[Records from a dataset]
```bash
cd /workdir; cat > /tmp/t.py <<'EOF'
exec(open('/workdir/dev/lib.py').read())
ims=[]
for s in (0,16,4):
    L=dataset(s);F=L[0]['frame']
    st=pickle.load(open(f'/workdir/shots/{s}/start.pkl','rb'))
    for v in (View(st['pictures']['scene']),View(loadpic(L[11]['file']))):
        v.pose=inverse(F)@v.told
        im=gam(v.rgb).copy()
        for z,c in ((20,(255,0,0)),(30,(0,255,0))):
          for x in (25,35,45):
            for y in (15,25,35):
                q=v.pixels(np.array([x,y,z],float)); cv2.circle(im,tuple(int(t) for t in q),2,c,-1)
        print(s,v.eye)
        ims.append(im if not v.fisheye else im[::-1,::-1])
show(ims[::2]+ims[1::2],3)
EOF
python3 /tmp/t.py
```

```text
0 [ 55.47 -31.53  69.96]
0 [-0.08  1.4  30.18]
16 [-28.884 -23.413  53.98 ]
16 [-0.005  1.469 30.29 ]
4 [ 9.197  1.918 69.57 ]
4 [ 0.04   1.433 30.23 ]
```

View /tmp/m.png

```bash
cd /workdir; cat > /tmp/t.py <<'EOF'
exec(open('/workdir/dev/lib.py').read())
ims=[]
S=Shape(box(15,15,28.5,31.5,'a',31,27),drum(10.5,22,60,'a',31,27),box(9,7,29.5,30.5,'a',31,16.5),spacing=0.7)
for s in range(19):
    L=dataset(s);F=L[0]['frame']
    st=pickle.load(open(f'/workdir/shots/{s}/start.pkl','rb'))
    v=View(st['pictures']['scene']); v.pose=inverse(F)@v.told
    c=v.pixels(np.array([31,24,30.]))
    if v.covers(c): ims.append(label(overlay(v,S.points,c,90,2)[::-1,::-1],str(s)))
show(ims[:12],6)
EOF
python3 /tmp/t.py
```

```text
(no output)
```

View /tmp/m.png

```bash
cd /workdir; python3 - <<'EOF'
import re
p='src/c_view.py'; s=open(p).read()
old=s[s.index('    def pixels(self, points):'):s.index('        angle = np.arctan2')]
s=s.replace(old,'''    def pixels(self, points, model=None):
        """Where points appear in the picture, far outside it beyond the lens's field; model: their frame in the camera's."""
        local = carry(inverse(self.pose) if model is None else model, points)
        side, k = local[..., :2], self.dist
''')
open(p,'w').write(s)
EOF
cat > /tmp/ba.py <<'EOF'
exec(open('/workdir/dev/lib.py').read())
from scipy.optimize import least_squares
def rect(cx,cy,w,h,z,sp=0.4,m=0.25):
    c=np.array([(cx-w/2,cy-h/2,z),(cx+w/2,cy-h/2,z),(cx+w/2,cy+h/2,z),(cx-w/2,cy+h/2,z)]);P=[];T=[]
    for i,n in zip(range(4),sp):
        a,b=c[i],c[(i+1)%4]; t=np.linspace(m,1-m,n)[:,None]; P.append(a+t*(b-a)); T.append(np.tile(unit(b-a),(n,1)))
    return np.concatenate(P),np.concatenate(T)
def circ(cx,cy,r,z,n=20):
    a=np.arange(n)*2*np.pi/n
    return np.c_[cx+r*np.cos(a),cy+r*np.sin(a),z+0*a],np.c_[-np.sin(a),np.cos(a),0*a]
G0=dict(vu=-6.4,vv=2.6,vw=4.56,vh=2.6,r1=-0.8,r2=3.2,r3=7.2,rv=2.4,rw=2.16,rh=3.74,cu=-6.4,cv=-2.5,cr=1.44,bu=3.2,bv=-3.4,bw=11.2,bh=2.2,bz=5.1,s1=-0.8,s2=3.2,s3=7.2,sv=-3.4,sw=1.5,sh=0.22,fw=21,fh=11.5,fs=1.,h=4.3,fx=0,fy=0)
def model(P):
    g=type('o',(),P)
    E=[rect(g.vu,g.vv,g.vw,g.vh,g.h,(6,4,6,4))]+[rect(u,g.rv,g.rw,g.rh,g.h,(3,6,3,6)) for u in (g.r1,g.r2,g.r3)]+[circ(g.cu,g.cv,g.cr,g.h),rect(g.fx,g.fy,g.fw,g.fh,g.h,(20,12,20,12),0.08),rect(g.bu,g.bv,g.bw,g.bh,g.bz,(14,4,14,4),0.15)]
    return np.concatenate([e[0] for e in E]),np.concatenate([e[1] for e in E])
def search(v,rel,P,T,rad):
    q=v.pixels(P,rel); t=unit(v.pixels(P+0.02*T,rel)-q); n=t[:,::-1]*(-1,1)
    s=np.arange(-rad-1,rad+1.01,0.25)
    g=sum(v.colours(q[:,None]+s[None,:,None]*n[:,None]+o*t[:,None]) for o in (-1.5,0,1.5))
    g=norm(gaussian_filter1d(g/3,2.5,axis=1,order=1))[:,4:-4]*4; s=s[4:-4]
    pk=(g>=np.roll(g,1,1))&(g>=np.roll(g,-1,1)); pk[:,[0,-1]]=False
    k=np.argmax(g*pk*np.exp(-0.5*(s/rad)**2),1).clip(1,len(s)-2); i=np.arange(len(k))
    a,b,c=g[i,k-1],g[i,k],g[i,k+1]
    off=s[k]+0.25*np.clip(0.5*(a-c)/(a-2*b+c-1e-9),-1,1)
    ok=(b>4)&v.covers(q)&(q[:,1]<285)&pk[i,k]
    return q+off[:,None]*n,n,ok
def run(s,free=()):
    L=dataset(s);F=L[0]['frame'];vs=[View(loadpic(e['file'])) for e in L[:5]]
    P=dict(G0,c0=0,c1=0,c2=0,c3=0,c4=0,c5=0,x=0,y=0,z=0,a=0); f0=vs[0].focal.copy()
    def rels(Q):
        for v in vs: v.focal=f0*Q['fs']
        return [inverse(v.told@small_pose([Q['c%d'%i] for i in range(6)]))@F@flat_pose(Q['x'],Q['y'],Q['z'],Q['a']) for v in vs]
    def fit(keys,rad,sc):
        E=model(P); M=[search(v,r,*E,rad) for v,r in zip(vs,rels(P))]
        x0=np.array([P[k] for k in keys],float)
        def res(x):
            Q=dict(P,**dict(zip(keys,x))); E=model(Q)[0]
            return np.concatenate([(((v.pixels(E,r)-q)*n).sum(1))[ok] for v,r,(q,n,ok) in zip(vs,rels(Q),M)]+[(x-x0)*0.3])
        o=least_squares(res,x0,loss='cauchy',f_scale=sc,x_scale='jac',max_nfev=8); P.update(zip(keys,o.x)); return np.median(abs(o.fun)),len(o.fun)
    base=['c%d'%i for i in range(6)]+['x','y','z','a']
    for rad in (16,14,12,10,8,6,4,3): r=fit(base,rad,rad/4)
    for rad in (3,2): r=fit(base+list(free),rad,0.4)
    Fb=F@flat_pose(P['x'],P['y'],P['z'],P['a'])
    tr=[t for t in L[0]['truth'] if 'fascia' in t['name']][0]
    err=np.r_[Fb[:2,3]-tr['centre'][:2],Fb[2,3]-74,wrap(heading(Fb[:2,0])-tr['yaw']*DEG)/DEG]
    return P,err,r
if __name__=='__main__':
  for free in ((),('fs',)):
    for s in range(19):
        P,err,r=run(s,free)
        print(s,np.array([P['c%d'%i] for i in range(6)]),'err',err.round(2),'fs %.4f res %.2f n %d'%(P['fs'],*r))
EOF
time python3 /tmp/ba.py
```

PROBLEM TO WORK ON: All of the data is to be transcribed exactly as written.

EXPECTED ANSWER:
```bash
cd /workdir; cat > /tmp/t.py <<'EOF'
exec(open('/workdir/dev/lib.py').read())
ims=[]
for s in (0,16,4):
    L=dataset(s);F=L[0]['frame']
    st=pickle.load(open(f'/workdir/shots/{s}/start.pkl','rb'))
    for v in (View(st['pictures']['scene']),View(loadpic(L[11]['file']))):
        v.pose=inverse(F)@v.told
        im=gam(v.rgb).copy()
        for z,c in ((20,(255,0,0)),(30,(0,255,0))):
          for x in (25,35,45):
            for y in (15,25,35):
                q=v.pixels(np.array([x,y,z],float)); cv2.circle(im,tuple(int(t) for t in q),2,c,-1)
        print(s,v.eye)
        ims.append(im if not v.fisheye else im[::-1,::-1])
show(ims[::2]+ims[1::2],3)
EOF
python3 /tmp/t.py
```

```text
0 [ 55.47 -31.53  69.96]
0 [-0.08  1.4  30.18]
16 [-28.884 -23.413  53.98 ]
16 [-0.005  1.469 30.29 ]
4 [ 9.197  1.918 69.57 ]
4 [ 0.04   1.433 30.23 ]
```

View /tmp/m.png

```bash
cd /workdir; cat > /tmp/t.py <<'EOF'
exec(open('/workdir/dev/lib.py').read())
ims=[]
S=Shape(box(15,15,28.5,31.5,'a',31,27),drum(10.5,22,60,'a',31,27),box(9,7,29.5,30.5,'a',31,16.5),spacing=0.7)
for s in range(19):
    L=dataset(s);F=L[0]['frame']
    st=pickle.load(open(f'/workdir/shots/{s}/start.pkl','rb'))
    v=View(st['pictures']['scene']); v.pose=inverse(F)@v.told
    c=v.pixels(np.array([31,24,30.]))
    if v.covers(c): ims.append(label(overlay(v,S.points,c,90,2)[::-1,::-1],str(s)))
show(ims[:12],6)
EOF
python3 /tmp/t.py
```

```text
(no output)
```

View /tmp/m.png

```bash
cd /workdir; python3 - <<'EOF'
import re
p='src/c_view.py'; s=open(p).read()
old=s[s.index('    def pixels(self, points):'):s.index('        angle = np.arctan2')]
s=s.replace(old,'''    def pixels(self, points, model=None):
        """Where points appear in the picture, far outside it beyond the lens's field; model: their frame in the camera's."""
        local = carry(inverse(self.pose) if model is None else model, points)
        side, k = local[..., :2], self.dist
''')
open(p,'w').write(s)
EOF
cat > /tmp/ba.py <<'EOF'
exec(open('/workdir/dev/lib.py').read())
from scipy.optimize import least_squares
def rect(cx,cy,w,h,z,sp=0.4,m=0.25):
    c=np.array([(cx-w/2,cy-h/2,z),(cx+w/2,cy-h/2,z),(cx+w/2,cy+h/2,z),(cx-w/2,cy+h/2,z)]);P=[];T=[]
    for i,n in zip(range(4),sp):
        a,b=c[i],c[(i+1)%4]; t=np.linspace(m,1-m,n)[:,None]; P.append(a+t*(b-a)); T.append(np.tile(unit(b-a),(n,1)))
    return np.concatenate(P),np.concatenate(T)
def circ(cx,cy,r,z,n=20):
    a=np.arange(n)*2*np.pi/n
    return np.c_[cx+r*np.cos(a),cy+r*np.sin(a),z+0*a],np.c_[-np.sin(a),np.cos(a),0*a]
G0=dict(vu=-6.4,vv=2.6,vw=4.56,vh=2.6,r1=-0.8,r2=3.2,r3=7.2,rv=2.4,rw=2.16,rh=3.74,cu=-6.4,cv=-2.5,cr=1.44,bu=3.2,bv=-3.4,bw=11.2,bh=2.2,bz=5.1,s1=-0.8,s2=3.2,s3=7.2,sv=-3.4,sw=1.5,sh=0.22,fw=21,fh=11.5,fs=1.,h=4.3,fx=0,fy=0)
def model(P):
    g=type('o',(),P)
    E=[rect(g.vu,g.vv,g.vw,g.vh,g.h,(6,4,6,4))]+[rect(u,g.rv,g.rw,g.rh,g.h,(3,6,3,6)) for u in (g.r1,g.r2,g.r3)]+[circ(g.cu,g.cv,g.cr,g.h),rect(g.fx,g.fy,g.fw,g.fh,g.h,(20,12,20,12),0.08),rect(g.bu,g.bv,g.bw,g.bh,g.bz,(14,4,14,4),0.15)]
    return np.concatenate([e[0] for e in E]),np.concatenate([e[1] for e in E])
def search(v,rel,P,T,rad):
    q=v.pixels(P,rel); t=unit(v.pixels(P+0.02*T,rel)-q); n=t[:,::-1]*(-1,1)
    s=np.arange(-rad-1,rad+1.01,0.25)
    g=sum(v.colours(q[:,None]+s[None,:,None]*n[:,None]+o*t[:,None]) for o in (-1.5,0,1.5))
    g=norm(gaussian_filter1d(g/3,2.5,axis=1,order=1))[:,4:-4]*4; s=s[4:-4]
    pk=(g>=np.roll(g,1,1))&(g>=np.roll(g,-1,1)); pk[:,[0,-1]]=False
    k=np.argmax(g*pk*np.exp(-0.5*(s/rad)**2),1).clip(1,len(s)-2); i=np.arange(len(k))
    a,b,c=g[i,k-1],g[i,k],g[i,k+1]
    off=s[k]+0.25*np.clip(0.5*(a-c)/(a-2*b+c-1e-9),-1,1)
    ok=(b>4)&v.covers(q)&(q[:,1]<285)&pk[i,k]
    return q+off[:,None]*n,n,ok
def run(s,free=()):
    L=dataset(s);F=L[0]['frame'];vs=[View(loadpic(e['file'])) for e in L[:5]]
    P=dict(G0,c0=0,c1=0,c2=0,c3=0,c4=0,c5=0,x=0,y=0,z=0,a=0); f0=vs[0].focal.copy()
    def rels(Q):
        for v in vs: v.focal=f0*Q['fs']
        return [inverse(v.told@small_pose([Q['c%d'%i] for i in range(6)]))@F@flat_pose(Q['x'],Q['y'],Q['z'],Q['a']) for v in vs]
    def fit(keys,rad,sc):
        E=model(P); M=[search(v,r,*E,rad) for v,r in zip(vs,rels(P))]
        x0=np.array([P[k] for k in keys],float)
        def res(x):
            Q=dict(P,**dict(zip(keys,x))); E=model(Q)[0]
            return np.concatenate([(((v.pixels(E,r)-q)*n).sum(1))[ok] for v,r,(q,n,ok) in zip(vs,rels(Q),M)]+[(x-x0)*0.3])
        o=least_squares(res,x0,loss='cauchy',f_scale=sc,x_scale='jac',max_nfev=8); P.update(zip(keys,o.x)); return np.median(abs(o.fun)),len(o.fun)
    base=['c%d'%i for i in range(6)]+['x','y','z','a']
    for rad in (16,14,12,10,8,6,4,3): r=fit(base,rad,rad/4)
    for rad in (3,2): r=fit(base+list(free),rad,0.4)
    Fb=F@flat_pose(P['x'],P['y'],P['z'],P['a'])
    tr=[t for t in L[0]['truth'] if 'fascia' in t['name']][0]
    err=np.r_[Fb[:2,3]-tr['centre'][:2],Fb[2,3]-74,wrap(heading(Fb[:2,0])-tr['yaw']*DEG)/DEG]
    return P,err,r
if __name__=='__main__':
  for free in ((),('fs',)):
    for s in range(19):
        P,err,r=run(s,free)
        print(s,np.array([P['c%d'%i] for i in range(6)]),'err',err.round(2),'fs %.4f res %.2f n %d'%(P['fs'],*r))
EOF
time python3 /tmp/ba.py
```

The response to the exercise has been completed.